Baby boomers helped inflate property prices, their demise suggests the opposite

Baby boomers and two decades of rock-bottom interest rates drove a structural boost to housing demand as older buyers/investors sought bigger homes as well as recreational and rental properties. As interest rates have risen and boomers die off, the question is who will buy from them and at what price?

The pandemic and a shortage of attractive retirement home options increased reluctance to downsize. Still, older homeowners will surely fall off the property ladder through death, and the downward pressure on prices promises to be significant across many countries. See some of the stats in House prices face a looming hit from the baby boomers who got rich off property:

There are two factors at play. First, the baby boomer generation is very big. Second, they are much more likely to own property than other cohorts.

In the US, the number of owner-occupiers who will stop owning homes between 2026 and 2036 will number between 13.1 million and 14.6 million, according to a 2018 paper by Dowell Myers and Patrick Simmons.

“The beginning of a mass exodus looms on the horizon,” the economists warned.

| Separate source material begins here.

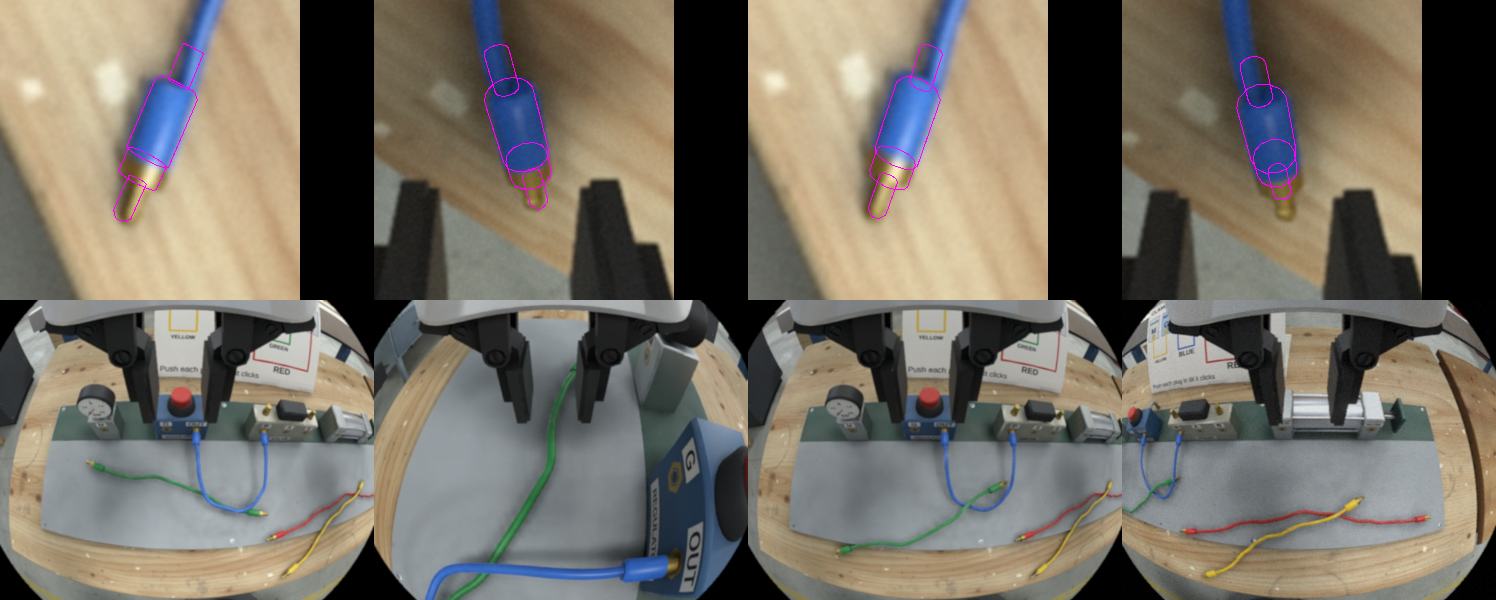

Because of the relatively large size of the baby boomer generation, the number of homeowners exiting the sector will be 42pc higher than it will have been in the preceding 10 years.

The trend is mirrored in the UK. Between 2008 and 2020, the share of homes owned by people aged over 75 jumped from 13.3pc to 18.1pc – equivalent to an extra 837,000 properties – according to the English Housing Survey.

Not only are boomers more likely to own property, but they are more likely to own more than one: holiday home ownership and buy-to-let ownership is extremely heavily concentrated amongst older generations.